Monday, April 12, 2010

Focus on our families

Originally posted on DC Agenda

On Saturday, the Metro D.C. chapter of Parents, Families & Friends of Lesbians & Gays held its 13th annual gala at a hotel downtown. The theme was “A Family Celebration” and one of the speakers said that the conservative group Focus on the Family was having its own event at the hotel.

If that were the case, it would have been interesting to juxtapose both gatherings and see what each organization celebrates.

Focus on the Family upholds a narrower definition of family — a married man and woman plus their children. It not only excludes LGBT families, but pretty much a majority of American families since the “traditional family” only accounts for fewer than a quarter of all households. The fact of the matter is that there is now a diversity of family structures in the country, yet the fabric of society has pretty much remained intact.

PFLAG, on the other hand, celebrates a broader view of families. It promotes the equality and well-being of lesbian, gay, bisexual, and transgender people, their families and friends. It does so by providing support to cope with a society that diminishes the worth of queer folk; by educating an ill-informed public; and by advocating for an end to discrimination and for equal rights. In 21 years, the Metro D.C. chapter has touched many lives, even saving some.
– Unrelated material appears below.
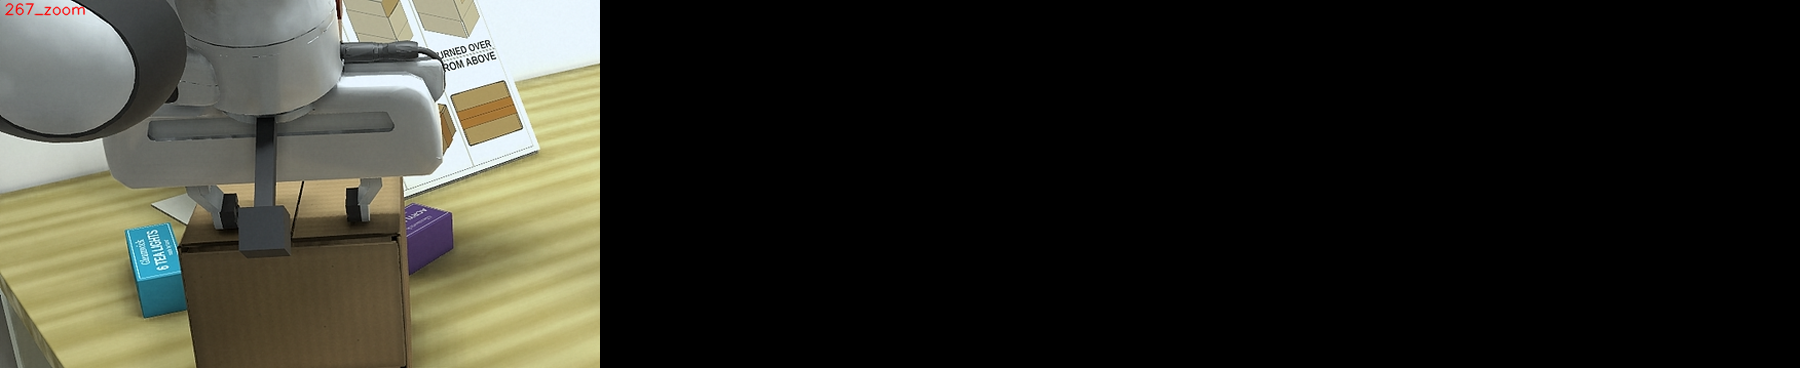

Personal stories were shared at the gala. Bill Briggs, the local PFLAG chapter’s executive director, told the audience about the call he received while preparing his speech that afternoon. A 70-year-old grandmother asked what she can do to support her teenage granddaughter who had just come out.

A representative from an accounting firm that was being honored for its workplace diversity efforts recounted how she had become a staunch straight ally. Thanks to her collaboration with PFLAG, she realized how her own words and actions toward LGBT people are mirrored by her small daughters. She was delighted when one of the little girls came home and declared that she was going to marry her friend Genevieve. The woman knew that she was doing right by her children and was making a difference in the world.

A father of two gay men shared how he came to ask himself how he could possibly stand idly by as his boys are denied basic rights. He recalled an uncle of his who was an “eternal bachelor,” a World War II vet, and an avid antiques collector. His uncle was a proud and independent man who had to move in with his sister at the end of his life because he had no family of his own. The speaker decided that his gay sons would have a better life. He has made it his mission to fight for equality.

More stories were shared by the banquet guests amongst themselves. A woman at my table volunteered how her mother had expressed outrage at Jesse Helm’s callous treatment of lesbians and gays. She knew then that coming out to her God-fearing Southern mom would turn out okay and it did. A gentleman shared how he never had the chance to come out to his parents even though they had known and loved his partner.

Although most of us have formed our own extended families with other LGBT people and straight friends who wholeheartedly accept us, we have to admit that nothing equals the articulated acceptance, support and love from our biological families, no matter how dysfunctional they may be. It makes a difference to hear, “We love you and are proud of you.” As we raise our own families, having our parents and siblings in our lives makes a difference. We feel whole again, we feel as if we have come full circle.

Moreover, there are no stronger advocates than family members who speak on our behalf. Think of Judy and Dennis Shepard, parents of Matthew Shepard, who was killed for being gay. Thanks in part to their tireless efforts, the Hate Crimes Prevention Act was finally signed into law last year. Think of Brian Burke, the U.S. National Ice Hockey Team’s general manager who took up LGBT advocacy after his gay son died from injuries sustained in a car accident.

There are smaller but no less significant actions, like a man with a gay father who challenges other patrons at a bar for using homophobic slurs. Or the brother who defends his lesbian sister from bullies. Or the aunt who takes in her gay nephew after he’s kicked out from his home by his dad for coming out.

Sadly, not all of us have our families in our lives, but with times changing and with groups like PFLAG working on our behalf, perhaps things will get better for many of us and our families.